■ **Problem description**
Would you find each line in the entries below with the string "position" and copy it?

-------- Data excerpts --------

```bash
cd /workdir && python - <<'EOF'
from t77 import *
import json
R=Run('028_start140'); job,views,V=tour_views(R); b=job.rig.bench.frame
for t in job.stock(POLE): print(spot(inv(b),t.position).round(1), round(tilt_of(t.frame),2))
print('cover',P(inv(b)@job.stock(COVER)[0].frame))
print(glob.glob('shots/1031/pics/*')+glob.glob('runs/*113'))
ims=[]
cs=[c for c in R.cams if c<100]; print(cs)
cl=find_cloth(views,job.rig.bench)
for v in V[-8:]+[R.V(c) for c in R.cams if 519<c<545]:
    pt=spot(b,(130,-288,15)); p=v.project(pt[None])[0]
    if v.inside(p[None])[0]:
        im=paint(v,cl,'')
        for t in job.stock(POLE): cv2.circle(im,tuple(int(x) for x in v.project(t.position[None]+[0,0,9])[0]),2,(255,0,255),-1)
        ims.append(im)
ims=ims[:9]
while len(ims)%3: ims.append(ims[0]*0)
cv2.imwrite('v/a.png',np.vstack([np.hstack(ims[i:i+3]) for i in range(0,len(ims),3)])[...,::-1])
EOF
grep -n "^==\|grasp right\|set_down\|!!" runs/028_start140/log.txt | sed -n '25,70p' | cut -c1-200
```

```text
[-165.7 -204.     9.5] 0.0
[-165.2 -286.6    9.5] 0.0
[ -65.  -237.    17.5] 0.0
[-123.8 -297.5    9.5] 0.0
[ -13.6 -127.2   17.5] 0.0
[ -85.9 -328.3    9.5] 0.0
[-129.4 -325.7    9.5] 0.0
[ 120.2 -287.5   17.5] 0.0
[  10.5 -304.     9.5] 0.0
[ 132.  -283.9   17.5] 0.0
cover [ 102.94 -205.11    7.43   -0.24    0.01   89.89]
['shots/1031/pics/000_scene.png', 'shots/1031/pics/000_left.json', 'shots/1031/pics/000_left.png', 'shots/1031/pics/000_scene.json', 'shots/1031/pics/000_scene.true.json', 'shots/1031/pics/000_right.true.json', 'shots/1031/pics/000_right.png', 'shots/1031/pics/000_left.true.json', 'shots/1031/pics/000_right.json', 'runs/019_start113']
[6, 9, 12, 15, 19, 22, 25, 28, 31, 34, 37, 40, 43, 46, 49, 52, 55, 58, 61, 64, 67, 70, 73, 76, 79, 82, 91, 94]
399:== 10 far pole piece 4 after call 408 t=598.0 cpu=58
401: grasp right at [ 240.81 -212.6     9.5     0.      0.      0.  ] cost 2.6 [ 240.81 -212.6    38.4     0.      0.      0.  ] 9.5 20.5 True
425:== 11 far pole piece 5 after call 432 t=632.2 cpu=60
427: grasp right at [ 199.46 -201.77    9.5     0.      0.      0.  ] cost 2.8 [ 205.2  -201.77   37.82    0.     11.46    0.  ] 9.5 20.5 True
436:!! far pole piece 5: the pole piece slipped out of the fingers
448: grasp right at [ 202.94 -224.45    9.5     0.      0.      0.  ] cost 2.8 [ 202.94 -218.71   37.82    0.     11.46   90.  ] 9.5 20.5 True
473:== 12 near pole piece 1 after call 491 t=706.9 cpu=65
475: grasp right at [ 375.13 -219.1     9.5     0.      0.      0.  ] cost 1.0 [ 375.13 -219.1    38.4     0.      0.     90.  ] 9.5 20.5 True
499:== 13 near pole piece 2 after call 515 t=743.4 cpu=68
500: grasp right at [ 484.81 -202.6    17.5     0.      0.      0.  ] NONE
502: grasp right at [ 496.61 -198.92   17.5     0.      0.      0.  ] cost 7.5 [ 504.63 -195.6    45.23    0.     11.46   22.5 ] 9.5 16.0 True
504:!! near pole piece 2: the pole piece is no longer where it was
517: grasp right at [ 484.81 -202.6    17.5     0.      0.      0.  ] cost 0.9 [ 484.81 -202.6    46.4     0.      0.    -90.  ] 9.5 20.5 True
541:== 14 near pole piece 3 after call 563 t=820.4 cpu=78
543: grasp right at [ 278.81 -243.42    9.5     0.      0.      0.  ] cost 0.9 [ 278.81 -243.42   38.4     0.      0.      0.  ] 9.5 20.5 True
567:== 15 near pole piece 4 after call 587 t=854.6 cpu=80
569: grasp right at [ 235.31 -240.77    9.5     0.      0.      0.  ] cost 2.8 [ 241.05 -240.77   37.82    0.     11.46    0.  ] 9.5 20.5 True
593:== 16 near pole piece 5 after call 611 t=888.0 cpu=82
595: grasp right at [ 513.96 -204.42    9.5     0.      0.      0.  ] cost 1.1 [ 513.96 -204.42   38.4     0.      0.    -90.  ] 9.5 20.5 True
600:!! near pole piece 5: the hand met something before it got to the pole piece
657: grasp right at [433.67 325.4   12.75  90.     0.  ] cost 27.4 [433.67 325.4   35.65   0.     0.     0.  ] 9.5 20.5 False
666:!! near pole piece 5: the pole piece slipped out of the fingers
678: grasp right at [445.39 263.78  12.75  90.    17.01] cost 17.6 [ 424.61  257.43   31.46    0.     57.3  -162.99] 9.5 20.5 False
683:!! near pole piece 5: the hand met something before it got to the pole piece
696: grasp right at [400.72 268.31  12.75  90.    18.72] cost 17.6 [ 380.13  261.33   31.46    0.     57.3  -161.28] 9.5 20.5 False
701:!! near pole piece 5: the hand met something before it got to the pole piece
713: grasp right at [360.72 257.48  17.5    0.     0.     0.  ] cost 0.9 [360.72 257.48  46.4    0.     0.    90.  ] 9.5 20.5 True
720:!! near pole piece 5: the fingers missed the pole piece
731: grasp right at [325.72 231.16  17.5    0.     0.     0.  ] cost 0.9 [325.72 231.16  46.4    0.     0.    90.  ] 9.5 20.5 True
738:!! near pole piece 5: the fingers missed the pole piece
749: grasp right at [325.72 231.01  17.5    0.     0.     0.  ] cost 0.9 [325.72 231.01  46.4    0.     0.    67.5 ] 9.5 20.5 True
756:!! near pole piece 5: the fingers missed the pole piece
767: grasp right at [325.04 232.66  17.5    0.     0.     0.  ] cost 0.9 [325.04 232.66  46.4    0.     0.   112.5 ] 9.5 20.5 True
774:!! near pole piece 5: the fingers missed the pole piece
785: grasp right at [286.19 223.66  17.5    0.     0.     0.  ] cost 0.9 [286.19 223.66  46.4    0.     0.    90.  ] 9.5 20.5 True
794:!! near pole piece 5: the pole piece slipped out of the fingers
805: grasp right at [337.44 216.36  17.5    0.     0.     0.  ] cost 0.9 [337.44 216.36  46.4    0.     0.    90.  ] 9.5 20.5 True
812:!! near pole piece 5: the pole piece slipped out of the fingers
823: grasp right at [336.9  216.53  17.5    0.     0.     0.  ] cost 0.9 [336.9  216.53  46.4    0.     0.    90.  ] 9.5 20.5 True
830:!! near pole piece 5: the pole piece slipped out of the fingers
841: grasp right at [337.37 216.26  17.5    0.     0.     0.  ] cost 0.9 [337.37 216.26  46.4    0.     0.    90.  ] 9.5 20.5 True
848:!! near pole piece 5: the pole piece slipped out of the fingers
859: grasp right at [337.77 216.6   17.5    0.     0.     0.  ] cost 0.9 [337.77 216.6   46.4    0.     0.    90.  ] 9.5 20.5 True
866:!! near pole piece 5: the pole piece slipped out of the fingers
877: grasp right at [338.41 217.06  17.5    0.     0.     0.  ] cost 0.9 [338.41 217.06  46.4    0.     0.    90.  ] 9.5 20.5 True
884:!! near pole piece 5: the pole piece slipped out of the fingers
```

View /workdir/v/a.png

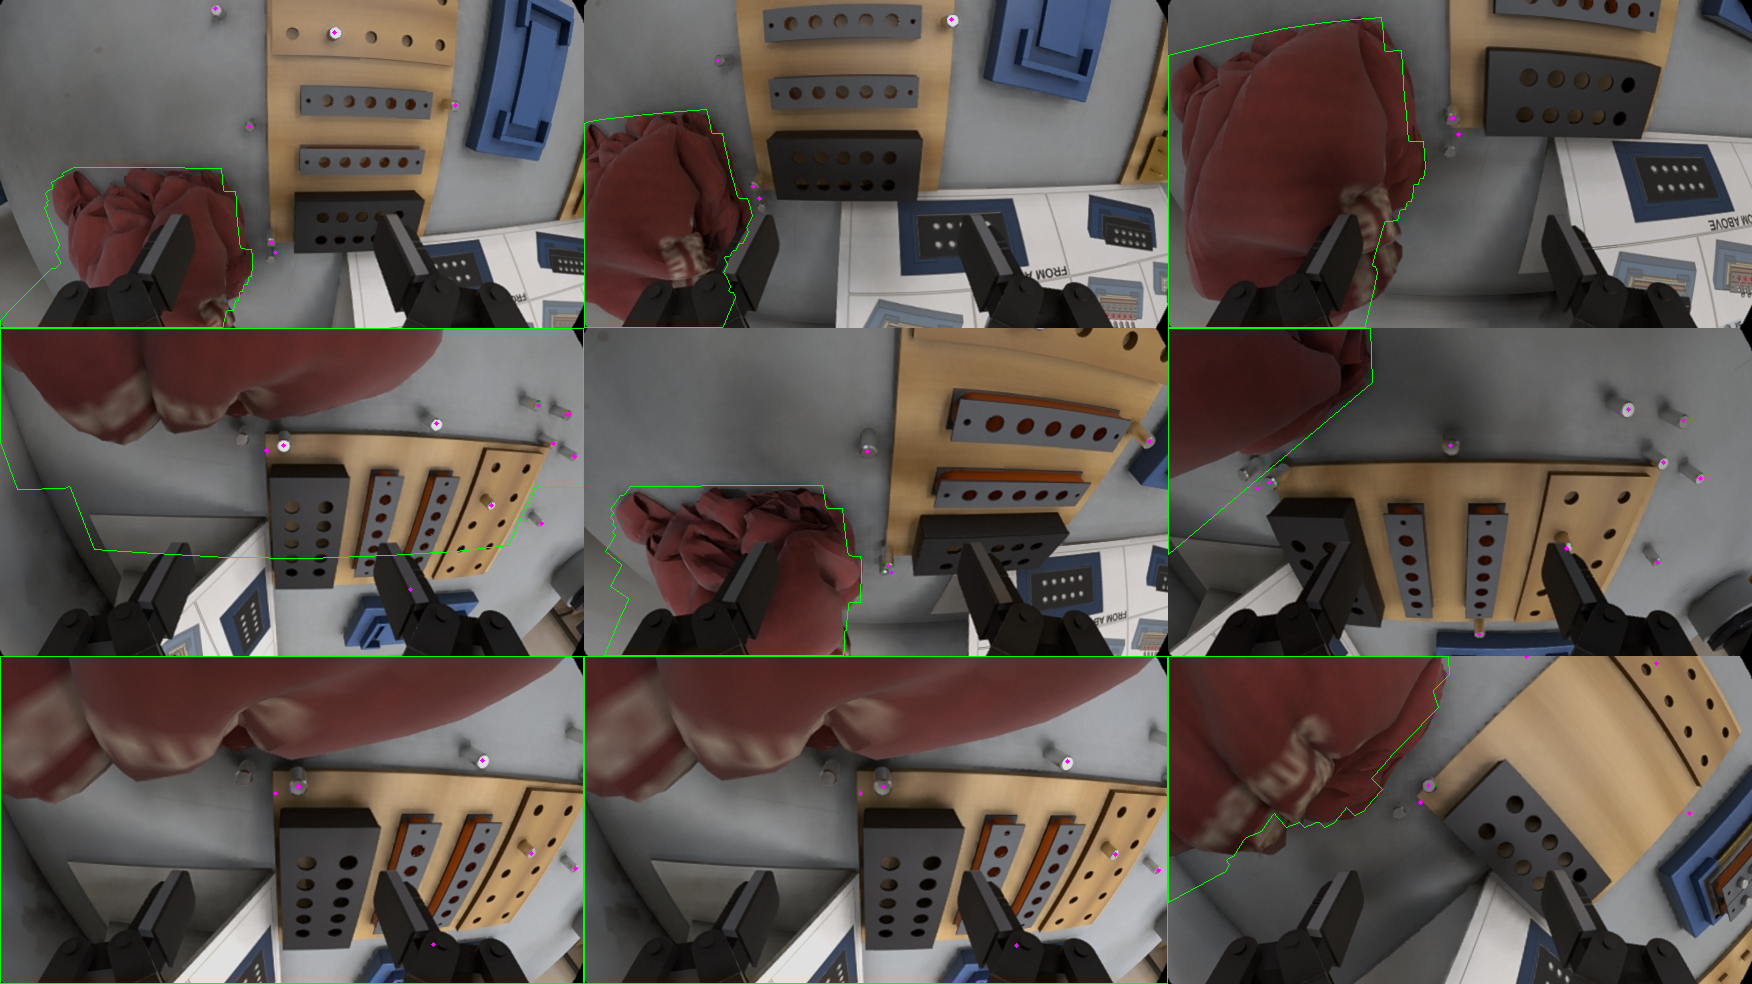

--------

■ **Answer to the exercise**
for t in job.stock(POLE): print(spot(inv(b),t.position).round(1), round(tilt_of(t.frame),2))
        for t in job.stock(POLE): cv2.circle(im,tuple(int(x) for x in v.project(t.position[None]+[0,0,9])[0]),2,(255,0,255),-1)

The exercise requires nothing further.